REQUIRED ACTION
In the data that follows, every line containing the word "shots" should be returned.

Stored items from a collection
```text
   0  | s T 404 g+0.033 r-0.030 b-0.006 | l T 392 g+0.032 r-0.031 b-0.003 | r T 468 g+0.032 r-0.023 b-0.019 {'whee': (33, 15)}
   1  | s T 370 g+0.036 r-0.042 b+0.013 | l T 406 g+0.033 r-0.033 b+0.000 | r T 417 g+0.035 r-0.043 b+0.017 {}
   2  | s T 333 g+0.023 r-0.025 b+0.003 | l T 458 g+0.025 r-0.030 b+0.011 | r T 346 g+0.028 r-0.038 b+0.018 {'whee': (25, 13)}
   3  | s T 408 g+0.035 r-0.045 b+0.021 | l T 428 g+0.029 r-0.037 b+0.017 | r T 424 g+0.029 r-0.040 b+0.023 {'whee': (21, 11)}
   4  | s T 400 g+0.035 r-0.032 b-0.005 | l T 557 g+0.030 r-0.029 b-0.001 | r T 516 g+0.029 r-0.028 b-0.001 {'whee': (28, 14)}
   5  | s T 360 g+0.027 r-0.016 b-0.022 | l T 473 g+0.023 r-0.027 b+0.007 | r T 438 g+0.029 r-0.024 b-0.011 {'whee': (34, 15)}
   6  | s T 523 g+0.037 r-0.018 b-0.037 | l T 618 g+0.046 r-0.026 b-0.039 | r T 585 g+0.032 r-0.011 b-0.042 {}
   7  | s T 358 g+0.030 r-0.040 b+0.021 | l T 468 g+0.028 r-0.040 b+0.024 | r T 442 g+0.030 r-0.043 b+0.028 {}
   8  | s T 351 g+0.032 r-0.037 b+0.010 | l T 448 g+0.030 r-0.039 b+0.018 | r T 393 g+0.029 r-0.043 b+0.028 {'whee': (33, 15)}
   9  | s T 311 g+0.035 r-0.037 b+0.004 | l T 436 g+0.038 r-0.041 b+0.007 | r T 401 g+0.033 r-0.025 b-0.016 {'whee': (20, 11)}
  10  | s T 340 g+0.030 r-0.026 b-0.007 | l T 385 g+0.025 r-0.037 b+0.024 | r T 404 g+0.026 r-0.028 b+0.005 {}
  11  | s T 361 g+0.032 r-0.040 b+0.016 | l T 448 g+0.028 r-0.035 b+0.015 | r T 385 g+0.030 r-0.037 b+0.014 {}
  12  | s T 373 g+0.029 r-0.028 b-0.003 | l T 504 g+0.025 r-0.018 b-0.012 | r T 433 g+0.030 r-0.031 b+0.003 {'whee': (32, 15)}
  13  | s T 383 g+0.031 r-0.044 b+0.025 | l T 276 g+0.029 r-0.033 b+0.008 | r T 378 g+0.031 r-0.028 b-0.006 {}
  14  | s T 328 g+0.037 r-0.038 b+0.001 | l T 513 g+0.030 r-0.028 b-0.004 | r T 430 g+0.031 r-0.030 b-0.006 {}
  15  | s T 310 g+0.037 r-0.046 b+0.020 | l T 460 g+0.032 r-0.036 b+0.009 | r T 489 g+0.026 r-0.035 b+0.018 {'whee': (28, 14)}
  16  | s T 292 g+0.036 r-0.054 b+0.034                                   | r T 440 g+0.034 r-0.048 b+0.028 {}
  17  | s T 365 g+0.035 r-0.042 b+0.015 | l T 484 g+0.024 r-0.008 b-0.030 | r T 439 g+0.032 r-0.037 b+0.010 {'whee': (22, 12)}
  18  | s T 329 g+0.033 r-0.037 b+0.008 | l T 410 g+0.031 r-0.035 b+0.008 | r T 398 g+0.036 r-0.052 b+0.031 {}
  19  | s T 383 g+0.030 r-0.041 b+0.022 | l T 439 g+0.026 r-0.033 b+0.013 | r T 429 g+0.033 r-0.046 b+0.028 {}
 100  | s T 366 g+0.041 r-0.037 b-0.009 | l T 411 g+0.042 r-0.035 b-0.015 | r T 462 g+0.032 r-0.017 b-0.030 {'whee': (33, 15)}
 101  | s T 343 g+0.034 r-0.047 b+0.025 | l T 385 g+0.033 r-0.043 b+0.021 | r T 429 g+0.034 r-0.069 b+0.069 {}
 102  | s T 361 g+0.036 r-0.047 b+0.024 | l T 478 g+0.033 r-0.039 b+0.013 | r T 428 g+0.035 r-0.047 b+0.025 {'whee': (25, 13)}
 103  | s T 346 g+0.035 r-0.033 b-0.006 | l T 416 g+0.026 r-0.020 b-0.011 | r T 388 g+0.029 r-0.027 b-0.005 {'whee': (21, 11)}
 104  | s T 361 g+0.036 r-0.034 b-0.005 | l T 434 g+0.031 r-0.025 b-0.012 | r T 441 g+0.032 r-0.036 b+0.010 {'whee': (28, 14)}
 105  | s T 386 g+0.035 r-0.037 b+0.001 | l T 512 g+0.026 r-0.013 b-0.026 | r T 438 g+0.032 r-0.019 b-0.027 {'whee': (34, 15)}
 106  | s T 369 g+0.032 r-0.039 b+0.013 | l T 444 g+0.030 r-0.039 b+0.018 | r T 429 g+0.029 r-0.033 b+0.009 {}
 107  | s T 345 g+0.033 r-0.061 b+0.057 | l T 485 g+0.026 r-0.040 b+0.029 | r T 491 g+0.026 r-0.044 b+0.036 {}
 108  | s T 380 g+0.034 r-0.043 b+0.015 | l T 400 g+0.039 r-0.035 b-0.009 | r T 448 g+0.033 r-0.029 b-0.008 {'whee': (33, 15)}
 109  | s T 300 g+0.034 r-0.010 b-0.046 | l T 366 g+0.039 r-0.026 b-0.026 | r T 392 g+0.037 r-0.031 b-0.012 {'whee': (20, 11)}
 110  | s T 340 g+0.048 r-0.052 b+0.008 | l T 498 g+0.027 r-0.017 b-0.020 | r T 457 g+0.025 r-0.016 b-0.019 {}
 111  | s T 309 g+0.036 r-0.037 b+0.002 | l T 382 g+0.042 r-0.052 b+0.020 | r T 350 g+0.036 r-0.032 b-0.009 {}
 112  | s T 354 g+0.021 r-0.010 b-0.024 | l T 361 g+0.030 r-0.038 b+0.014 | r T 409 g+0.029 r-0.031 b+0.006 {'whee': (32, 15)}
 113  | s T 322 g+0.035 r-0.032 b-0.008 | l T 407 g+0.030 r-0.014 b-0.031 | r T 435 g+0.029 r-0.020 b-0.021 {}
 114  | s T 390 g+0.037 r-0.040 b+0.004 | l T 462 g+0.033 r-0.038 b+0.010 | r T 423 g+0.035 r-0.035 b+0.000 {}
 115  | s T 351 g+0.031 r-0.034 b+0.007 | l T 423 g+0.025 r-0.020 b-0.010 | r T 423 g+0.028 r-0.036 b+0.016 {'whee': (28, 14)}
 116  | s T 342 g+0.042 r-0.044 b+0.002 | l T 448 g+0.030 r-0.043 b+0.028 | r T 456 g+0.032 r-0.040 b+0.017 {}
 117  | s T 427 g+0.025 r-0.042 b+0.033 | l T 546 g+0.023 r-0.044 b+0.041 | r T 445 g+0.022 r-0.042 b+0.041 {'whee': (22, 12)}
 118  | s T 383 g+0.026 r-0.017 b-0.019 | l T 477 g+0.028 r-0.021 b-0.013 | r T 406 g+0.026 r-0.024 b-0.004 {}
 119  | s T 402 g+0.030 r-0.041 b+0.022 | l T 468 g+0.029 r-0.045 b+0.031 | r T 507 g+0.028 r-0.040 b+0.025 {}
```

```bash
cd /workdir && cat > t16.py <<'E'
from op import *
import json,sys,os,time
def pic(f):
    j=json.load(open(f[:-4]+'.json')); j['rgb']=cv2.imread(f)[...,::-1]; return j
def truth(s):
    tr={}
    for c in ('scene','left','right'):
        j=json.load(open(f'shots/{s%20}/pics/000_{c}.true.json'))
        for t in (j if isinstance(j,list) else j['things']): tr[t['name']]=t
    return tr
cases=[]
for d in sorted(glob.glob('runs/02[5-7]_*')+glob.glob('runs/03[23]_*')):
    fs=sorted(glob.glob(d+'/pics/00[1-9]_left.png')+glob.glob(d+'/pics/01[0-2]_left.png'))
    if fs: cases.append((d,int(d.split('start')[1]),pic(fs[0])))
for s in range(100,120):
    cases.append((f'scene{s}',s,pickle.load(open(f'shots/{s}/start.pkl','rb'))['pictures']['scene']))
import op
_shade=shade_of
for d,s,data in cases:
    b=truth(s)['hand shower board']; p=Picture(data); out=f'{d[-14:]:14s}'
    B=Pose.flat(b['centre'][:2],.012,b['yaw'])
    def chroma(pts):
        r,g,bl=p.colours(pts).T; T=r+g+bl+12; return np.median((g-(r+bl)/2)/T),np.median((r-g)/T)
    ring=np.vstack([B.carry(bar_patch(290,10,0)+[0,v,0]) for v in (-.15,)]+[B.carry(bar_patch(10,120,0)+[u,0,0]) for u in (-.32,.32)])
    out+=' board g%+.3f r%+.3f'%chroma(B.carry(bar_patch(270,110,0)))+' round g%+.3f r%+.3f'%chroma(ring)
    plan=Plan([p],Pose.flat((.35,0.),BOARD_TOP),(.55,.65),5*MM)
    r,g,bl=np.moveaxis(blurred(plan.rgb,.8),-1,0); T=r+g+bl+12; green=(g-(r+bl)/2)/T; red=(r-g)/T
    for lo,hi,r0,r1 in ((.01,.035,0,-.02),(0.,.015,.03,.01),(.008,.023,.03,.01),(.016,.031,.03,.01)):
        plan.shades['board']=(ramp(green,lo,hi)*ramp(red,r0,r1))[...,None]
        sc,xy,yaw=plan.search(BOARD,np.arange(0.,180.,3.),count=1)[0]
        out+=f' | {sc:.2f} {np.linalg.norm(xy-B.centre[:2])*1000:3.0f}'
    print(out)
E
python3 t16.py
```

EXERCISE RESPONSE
        j=json.load(open(f'shots/{s%20}/pics/000_{c}.true.json'))
    cases.append((f'scene{s}',s,pickle.load(open(f'shots/{s}/start.pkl','rb'))['pictures']['scene']))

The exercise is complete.